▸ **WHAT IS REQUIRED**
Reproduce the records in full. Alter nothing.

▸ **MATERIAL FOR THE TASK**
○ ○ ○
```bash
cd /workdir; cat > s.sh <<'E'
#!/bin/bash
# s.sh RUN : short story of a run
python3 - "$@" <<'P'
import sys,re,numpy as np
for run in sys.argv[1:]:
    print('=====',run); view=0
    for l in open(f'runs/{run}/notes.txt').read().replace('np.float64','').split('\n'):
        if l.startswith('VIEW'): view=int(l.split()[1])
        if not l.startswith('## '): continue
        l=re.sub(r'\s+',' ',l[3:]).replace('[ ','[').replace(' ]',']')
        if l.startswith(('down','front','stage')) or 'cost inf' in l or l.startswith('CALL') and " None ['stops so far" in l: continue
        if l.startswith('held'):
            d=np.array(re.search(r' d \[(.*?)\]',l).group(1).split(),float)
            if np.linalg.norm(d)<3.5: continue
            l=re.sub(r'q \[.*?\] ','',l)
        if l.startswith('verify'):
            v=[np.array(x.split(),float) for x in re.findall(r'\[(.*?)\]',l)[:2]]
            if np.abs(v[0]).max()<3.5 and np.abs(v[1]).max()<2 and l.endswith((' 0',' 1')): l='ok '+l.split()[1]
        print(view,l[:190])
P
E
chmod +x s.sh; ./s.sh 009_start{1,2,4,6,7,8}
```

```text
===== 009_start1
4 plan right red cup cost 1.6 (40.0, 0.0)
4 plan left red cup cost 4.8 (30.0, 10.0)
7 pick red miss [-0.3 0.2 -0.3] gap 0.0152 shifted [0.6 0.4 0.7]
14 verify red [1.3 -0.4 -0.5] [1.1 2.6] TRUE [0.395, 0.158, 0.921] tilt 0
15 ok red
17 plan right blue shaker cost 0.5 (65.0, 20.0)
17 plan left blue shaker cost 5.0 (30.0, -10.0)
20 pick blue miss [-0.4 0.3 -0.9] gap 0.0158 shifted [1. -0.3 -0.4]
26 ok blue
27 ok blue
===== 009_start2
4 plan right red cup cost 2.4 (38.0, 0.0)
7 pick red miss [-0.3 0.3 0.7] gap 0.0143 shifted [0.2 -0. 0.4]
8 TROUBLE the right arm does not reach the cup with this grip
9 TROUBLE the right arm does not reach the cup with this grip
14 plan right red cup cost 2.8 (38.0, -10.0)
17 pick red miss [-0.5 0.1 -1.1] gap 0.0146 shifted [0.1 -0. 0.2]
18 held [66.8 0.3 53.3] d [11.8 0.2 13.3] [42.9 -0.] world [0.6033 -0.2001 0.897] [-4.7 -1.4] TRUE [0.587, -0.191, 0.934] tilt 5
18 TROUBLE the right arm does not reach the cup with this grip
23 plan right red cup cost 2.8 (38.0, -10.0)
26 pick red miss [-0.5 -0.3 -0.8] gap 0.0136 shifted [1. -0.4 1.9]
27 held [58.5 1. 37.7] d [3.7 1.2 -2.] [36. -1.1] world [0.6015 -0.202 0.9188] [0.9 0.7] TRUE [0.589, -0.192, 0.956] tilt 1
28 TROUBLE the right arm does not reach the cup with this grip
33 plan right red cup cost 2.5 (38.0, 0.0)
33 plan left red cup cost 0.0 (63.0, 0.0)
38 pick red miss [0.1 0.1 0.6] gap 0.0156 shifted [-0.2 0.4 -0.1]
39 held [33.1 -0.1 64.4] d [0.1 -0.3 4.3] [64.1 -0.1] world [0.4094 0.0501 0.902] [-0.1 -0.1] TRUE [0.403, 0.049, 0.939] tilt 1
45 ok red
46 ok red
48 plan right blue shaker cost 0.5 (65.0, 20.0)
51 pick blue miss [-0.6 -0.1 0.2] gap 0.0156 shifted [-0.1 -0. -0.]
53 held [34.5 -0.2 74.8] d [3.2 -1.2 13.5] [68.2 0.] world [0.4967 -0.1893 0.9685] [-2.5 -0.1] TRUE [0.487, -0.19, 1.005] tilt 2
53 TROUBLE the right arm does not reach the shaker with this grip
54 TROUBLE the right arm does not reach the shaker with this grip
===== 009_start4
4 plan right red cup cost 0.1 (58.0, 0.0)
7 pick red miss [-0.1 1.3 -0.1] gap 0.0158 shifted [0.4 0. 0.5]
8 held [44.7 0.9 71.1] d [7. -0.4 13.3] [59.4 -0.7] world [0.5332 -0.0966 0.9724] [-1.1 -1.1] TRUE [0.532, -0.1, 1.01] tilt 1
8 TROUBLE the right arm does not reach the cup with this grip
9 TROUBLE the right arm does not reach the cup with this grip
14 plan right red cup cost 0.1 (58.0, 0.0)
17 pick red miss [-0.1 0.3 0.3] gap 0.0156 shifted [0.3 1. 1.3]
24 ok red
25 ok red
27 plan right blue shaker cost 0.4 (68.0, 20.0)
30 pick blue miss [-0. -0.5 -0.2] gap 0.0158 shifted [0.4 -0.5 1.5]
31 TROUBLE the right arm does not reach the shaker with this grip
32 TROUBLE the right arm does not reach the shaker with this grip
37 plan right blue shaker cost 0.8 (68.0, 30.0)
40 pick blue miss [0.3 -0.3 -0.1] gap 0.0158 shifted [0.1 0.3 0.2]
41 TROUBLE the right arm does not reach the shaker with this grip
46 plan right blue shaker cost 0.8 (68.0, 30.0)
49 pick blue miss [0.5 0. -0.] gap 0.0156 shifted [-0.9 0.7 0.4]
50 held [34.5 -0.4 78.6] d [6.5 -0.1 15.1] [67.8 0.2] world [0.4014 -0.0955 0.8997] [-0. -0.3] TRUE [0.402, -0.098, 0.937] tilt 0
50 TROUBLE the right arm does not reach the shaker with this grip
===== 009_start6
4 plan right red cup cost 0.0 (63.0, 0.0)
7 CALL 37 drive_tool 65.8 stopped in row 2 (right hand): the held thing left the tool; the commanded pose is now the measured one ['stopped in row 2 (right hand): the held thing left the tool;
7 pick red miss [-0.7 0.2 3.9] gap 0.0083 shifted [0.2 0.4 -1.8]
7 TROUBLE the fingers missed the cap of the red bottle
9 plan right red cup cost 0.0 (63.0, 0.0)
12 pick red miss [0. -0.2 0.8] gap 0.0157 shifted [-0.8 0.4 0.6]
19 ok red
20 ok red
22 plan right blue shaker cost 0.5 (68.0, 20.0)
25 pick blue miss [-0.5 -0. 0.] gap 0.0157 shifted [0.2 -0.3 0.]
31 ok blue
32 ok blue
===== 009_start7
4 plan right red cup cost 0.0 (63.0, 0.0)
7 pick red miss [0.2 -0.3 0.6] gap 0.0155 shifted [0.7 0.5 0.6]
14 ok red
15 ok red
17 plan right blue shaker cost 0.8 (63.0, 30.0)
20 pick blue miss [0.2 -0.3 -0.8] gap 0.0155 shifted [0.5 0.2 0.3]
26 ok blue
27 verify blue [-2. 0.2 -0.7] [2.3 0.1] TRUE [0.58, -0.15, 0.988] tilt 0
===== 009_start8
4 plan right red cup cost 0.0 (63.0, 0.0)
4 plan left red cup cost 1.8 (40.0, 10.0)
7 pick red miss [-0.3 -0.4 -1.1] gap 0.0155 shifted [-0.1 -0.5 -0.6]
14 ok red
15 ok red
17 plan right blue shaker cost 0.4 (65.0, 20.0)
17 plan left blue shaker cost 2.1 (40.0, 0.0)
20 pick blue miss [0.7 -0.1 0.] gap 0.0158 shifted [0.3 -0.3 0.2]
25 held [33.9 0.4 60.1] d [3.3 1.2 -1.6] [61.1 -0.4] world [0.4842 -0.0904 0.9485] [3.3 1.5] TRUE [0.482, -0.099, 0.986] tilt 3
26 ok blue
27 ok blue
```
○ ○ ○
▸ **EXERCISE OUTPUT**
```bash
cd /workdir; cat > s.sh <<'E'
#!/bin/bash
# s.sh RUN : short story of a run
python3 - "$@" <<'P'
import sys,re,numpy as np
for run in sys.argv[1:]:
    print('=====',run); view=0
    for l in open(f'runs/{run}/notes.txt').read().replace('np.float64','').split('\n'):
        if l.startswith('VIEW'): view=int(l.split()[1])
        if not l.startswith('## '): continue
        l=re.sub(r'\s+',' ',l[3:]).replace('[ ','[').replace(' ]',']')
        if l.startswith(('down','front','stage')) or 'cost inf' in l or l.startswith('CALL') and " None ['stops so far" in l: continue
        if l.startswith('held'):
            d=np.array(re.search(r' d \[(.*?)\]',l).group(1).split(),float)
            if np.linalg.norm(d)<3.5: continue
            l=re.sub(r'q \[.*?\] ','',l)
        if l.startswith('verify'):
            v=[np.array(x.split(),float) for x in re.findall(r'\[(.*?)\]',l)[:2]]
            if np.abs(v[0]).max()<3.5 and np.abs(v[1]).max()<2 and l.endswith((' 0',' 1')): l='ok '+l.split()[1]
        print(view,l[:190])
P
E
chmod +x s.sh; ./s.sh 009_start{1,2,4,6,7,8}
```

```text
===== 009_start1
4 plan right red cup cost 1.6 (40.0, 0.0)
4 plan left red cup cost 4.8 (30.0, 10.0)
7 pick red miss [-0.3 0.2 -0.3] gap 0.0152 shifted [0.6 0.4 0.7]
14 verify red [1.3 -0.4 -0.5] [1.1 2.6] TRUE [0.395, 0.158, 0.921] tilt 0
15 ok red
17 plan right blue shaker cost 0.5 (65.0, 20.0)
17 plan left blue shaker cost 5.0 (30.0, -10.0)
20 pick blue miss [-0.4 0.3 -0.9] gap 0.0158 shifted [1. -0.3 -0.4]
26 ok blue
27 ok blue
===== 009_start2
4 plan right red cup cost 2.4 (38.0, 0.0)
7 pick red miss [-0.3 0.3 0.7] gap 0.0143 shifted [0.2 -0. 0.4]
8 TROUBLE the right arm does not reach the cup with this grip
9 TROUBLE the right arm does not reach the cup with this grip
14 plan right red cup cost 2.8 (38.0, -10.0)
17 pick red miss [-0.5 0.1 -1.1] gap 0.0146 shifted [0.1 -0. 0.2]
18 held [66.8 0.3 53.3] d [11.8 0.2 13.3] [42.9 -0.] world [0.6033 -0.2001 0.897] [-4.7 -1.4] TRUE [0.587, -0.191, 0.934] tilt 5
18 TROUBLE the right arm does not reach the cup with this grip
23 plan right red cup cost 2.8 (38.0, -10.0)
26 pick red miss [-0.5 -0.3 -0.8] gap 0.0136 shifted [1. -0.4 1.9]
27 held [58.5 1. 37.7] d [3.7 1.2 -2.] [36. -1.1] world [0.6015 -0.202 0.9188] [0.9 0.7] TRUE [0.589, -0.192, 0.956] tilt 1
28 TROUBLE the right arm does not reach the cup with this grip
33 plan right red cup cost 2.5 (38.0, 0.0)
33 plan left red cup cost 0.0 (63.0, 0.0)
38 pick red miss [0.1 0.1 0.6] gap 0.0156 shifted [-0.2 0.4 -0.1]
39 held [33.1 -0.1 64.4] d [0.1 -0.3 4.3] [64.1 -0.1] world [0.4094 0.0501 0.902] [-0.1 -0.1] TRUE [0.403, 0.049, 0.939] tilt 1
45 ok red
46 ok red
48 plan right blue shaker cost 0.5 (65.0, 20.0)
51 pick blue miss [-0.6 -0.1 0.2] gap 0.0156 shifted [-0.1 -0. -0.]
53 held [34.5 -0.2 74.8] d [3.2 -1.2 13.5] [68.2 0.] world [0.4967 -0.1893 0.9685] [-2.5 -0.1] TRUE [0.487, -0.19, 1.005] tilt 2
53 TROUBLE the right arm does not reach the shaker with this grip
54 TROUBLE the right arm does not reach the shaker with this grip
===== 009_start4
4 plan right red cup cost 0.1 (58.0, 0.0)
7 pick red miss [-0.1 1.3 -0.1] gap 0.0158 shifted [0.4 0. 0.5]
8 held [44.7 0.9 71.1] d [7. -0.4 13.3] [59.4 -0.7] world [0.5332 -0.0966 0.9724] [-1.1 -1.1] TRUE [0.532, -0.1, 1.01] tilt 1
8 TROUBLE the right arm does not reach the cup with this grip
9 TROUBLE the right arm does not reach the cup with this grip
14 plan right red cup cost 0.1 (58.0, 0.0)
17 pick red miss [-0.1 0.3 0.3] gap 0.0156 shifted [0.3 1. 1.3]
24 ok red
25 ok red
27 plan right blue shaker cost 0.4 (68.0, 20.0)
30 pick blue miss [-0. -0.5 -0.2] gap 0.0158 shifted [0.4 -0.5 1.5]
31 TROUBLE the right arm does not reach the shaker with this grip
32 TROUBLE the right arm does not reach the shaker with this grip
37 plan right blue shaker cost 0.8 (68.0, 30.0)
40 pick blue miss [0.3 -0.3 -0.1] gap 0.0158 shifted [0.1 0.3 0.2]
41 TROUBLE the right arm does not reach the shaker with this grip
46 plan right blue shaker cost 0.8 (68.0, 30.0)
49 pick blue miss [0.5 0. -0.] gap 0.0156 shifted [-0.9 0.7 0.4]
50 held [34.5 -0.4 78.6] d [6.5 -0.1 15.1] [67.8 0.2] world [0.4014 -0.0955 0.8997] [-0. -0.3] TRUE [0.402, -0.098, 0.937] tilt 0
50 TROUBLE the right arm does not reach the shaker with this grip
===== 009_start6
4 plan right red cup cost 0.0 (63.0, 0.0)
7 CALL 37 drive_tool 65.8 stopped in row 2 (right hand): the held thing left the tool; the commanded pose is now the measured one ['stopped in row 2 (right hand): the held thing left the tool;
7 pick red miss [-0.7 0.2 3.9] gap 0.0083 shifted [0.2 0.4 -1.8]
7 TROUBLE the fingers missed the cap of the red bottle
9 plan right red cup cost 0.0 (63.0, 0.0)
12 pick red miss [0. -0.2 0.8] gap 0.0157 shifted [-0.8 0.4 0.6]
19 ok red
20 ok red
22 plan right blue shaker cost 0.5 (68.0, 20.0)
25 pick blue miss [-0.5 -0. 0.] gap 0.0157 shifted [0.2 -0.3 0.]
31 ok blue
32 ok blue
===== 009_start7
4 plan right red cup cost 0.0 (63.0, 0.0)
7 pick red miss [0.2 -0.3 0.6] gap 0.0155 shifted [0.7 0.5 0.6]
14 ok red
15 ok red
17 plan right blue shaker cost 0.8 (63.0, 30.0)
20 pick blue miss [0.2 -0.3 -0.8] gap 0.0155 shifted [0.5 0.2 0.3]
26 ok blue
27 verify blue [-2. 0.2 -0.7] [2.3 0.1] TRUE [0.58, -0.15, 0.988] tilt 0
===== 009_start8
4 plan right red cup cost 0.0 (63.0, 0.0)
4 plan left red cup cost 1.8 (40.0, 10.0)
7 pick red miss [-0.3 -0.4 -1.1] gap 0.0155 shifted [-0.1 -0.5 -0.6]
14 ok red
15 ok red
17 plan right blue shaker cost 0.4 (65.0, 20.0)
17 plan left blue shaker cost 2.1 (40.0, 0.0)
20 pick blue miss [0.7 -0.1 0.] gap 0.0158 shifted [0.3 -0.3 0.2]
25 held [33.9 0.4 60.1] d [3.3 1.2 -1.6] [61.1 -0.4] world [0.4842 -0.0904 0.9485] [3.3 1.5] TRUE [0.482, -0.099, 0.986] tilt 3
26 ok blue
27 ok blue
```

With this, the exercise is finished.